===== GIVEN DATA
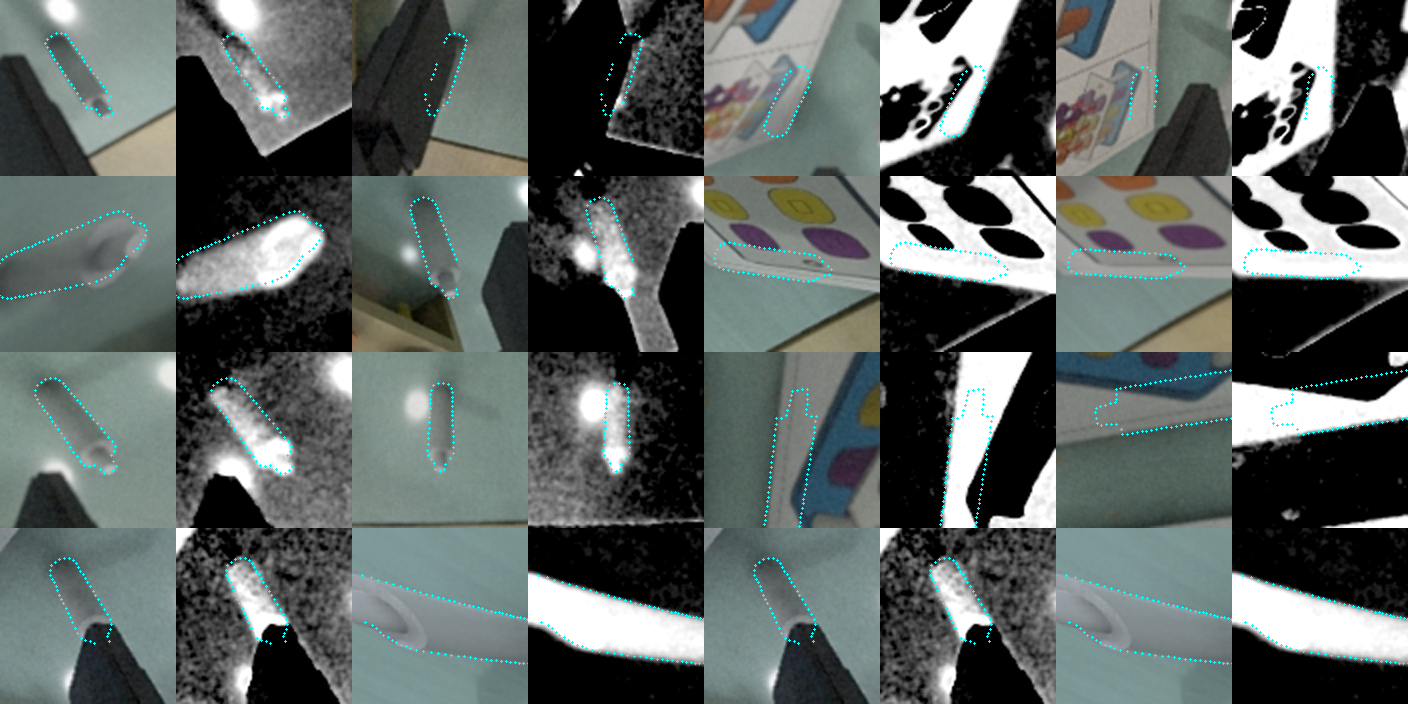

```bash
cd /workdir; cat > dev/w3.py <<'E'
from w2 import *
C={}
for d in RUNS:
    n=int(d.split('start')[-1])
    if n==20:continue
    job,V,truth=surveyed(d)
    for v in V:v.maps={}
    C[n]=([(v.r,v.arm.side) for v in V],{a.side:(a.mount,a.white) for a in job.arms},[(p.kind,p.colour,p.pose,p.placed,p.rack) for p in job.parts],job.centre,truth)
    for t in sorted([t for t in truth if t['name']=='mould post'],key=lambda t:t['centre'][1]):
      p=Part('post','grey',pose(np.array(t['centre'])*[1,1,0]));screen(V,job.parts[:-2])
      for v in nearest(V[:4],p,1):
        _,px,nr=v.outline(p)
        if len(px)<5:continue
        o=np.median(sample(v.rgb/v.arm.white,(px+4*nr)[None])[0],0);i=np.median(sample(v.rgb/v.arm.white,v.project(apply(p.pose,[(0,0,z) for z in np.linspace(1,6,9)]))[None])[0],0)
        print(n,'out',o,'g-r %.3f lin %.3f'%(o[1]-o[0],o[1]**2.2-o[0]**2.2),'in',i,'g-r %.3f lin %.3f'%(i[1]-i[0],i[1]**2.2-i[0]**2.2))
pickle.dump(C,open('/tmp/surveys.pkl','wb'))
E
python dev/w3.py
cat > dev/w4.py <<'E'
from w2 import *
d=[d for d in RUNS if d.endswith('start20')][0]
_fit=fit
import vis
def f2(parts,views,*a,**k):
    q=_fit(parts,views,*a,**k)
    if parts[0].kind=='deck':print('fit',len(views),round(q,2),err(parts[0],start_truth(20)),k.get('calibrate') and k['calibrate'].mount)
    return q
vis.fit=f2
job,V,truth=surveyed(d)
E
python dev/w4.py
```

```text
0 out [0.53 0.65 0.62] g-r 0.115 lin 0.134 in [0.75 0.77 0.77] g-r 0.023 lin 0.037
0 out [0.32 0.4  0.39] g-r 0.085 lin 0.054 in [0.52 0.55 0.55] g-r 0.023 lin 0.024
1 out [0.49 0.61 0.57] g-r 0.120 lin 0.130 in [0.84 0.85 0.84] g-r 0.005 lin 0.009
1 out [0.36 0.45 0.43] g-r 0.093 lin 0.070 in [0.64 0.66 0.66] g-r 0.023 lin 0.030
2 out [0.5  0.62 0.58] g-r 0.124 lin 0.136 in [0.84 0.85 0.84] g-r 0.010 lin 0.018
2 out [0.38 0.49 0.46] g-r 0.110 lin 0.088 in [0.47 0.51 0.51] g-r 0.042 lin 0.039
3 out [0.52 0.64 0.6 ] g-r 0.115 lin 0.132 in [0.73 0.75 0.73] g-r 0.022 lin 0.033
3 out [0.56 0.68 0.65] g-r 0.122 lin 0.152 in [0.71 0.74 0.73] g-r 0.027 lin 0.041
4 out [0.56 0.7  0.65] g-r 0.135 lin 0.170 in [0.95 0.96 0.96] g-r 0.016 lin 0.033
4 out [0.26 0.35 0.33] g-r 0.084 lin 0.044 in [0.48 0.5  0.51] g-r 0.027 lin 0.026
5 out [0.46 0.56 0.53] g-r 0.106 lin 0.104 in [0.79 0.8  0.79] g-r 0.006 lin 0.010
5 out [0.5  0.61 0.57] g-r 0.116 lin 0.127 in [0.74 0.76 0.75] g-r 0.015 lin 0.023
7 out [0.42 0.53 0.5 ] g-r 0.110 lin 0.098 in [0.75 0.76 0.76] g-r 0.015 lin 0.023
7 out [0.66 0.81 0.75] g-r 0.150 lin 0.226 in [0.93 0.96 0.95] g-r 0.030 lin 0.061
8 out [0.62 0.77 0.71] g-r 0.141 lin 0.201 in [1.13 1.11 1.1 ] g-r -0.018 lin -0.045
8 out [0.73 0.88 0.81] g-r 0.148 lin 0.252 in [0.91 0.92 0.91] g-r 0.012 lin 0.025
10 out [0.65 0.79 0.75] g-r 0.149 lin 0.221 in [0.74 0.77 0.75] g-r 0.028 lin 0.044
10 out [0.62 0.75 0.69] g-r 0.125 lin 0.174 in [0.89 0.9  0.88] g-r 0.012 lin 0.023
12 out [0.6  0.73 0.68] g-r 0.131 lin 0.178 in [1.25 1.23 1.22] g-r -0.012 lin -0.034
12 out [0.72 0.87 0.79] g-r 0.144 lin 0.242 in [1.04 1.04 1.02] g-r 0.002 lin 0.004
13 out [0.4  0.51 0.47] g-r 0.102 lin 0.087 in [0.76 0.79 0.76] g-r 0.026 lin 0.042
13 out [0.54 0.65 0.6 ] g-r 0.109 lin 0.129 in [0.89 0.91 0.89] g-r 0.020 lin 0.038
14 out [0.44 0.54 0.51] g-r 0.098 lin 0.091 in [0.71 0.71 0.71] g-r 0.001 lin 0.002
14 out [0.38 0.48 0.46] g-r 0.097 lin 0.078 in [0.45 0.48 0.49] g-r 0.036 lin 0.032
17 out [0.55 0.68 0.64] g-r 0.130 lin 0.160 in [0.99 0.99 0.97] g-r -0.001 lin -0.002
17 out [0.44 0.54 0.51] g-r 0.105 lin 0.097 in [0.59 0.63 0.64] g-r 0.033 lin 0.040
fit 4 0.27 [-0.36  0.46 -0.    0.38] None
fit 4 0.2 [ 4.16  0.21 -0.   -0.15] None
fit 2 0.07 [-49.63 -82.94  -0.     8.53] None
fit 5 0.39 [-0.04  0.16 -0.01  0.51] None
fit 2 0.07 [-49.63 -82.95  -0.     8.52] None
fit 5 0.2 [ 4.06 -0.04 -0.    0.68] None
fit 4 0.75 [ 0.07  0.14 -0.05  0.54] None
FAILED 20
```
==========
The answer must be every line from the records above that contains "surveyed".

    job,V,truth=surveyed(d)
job,V,truth=surveyed(d)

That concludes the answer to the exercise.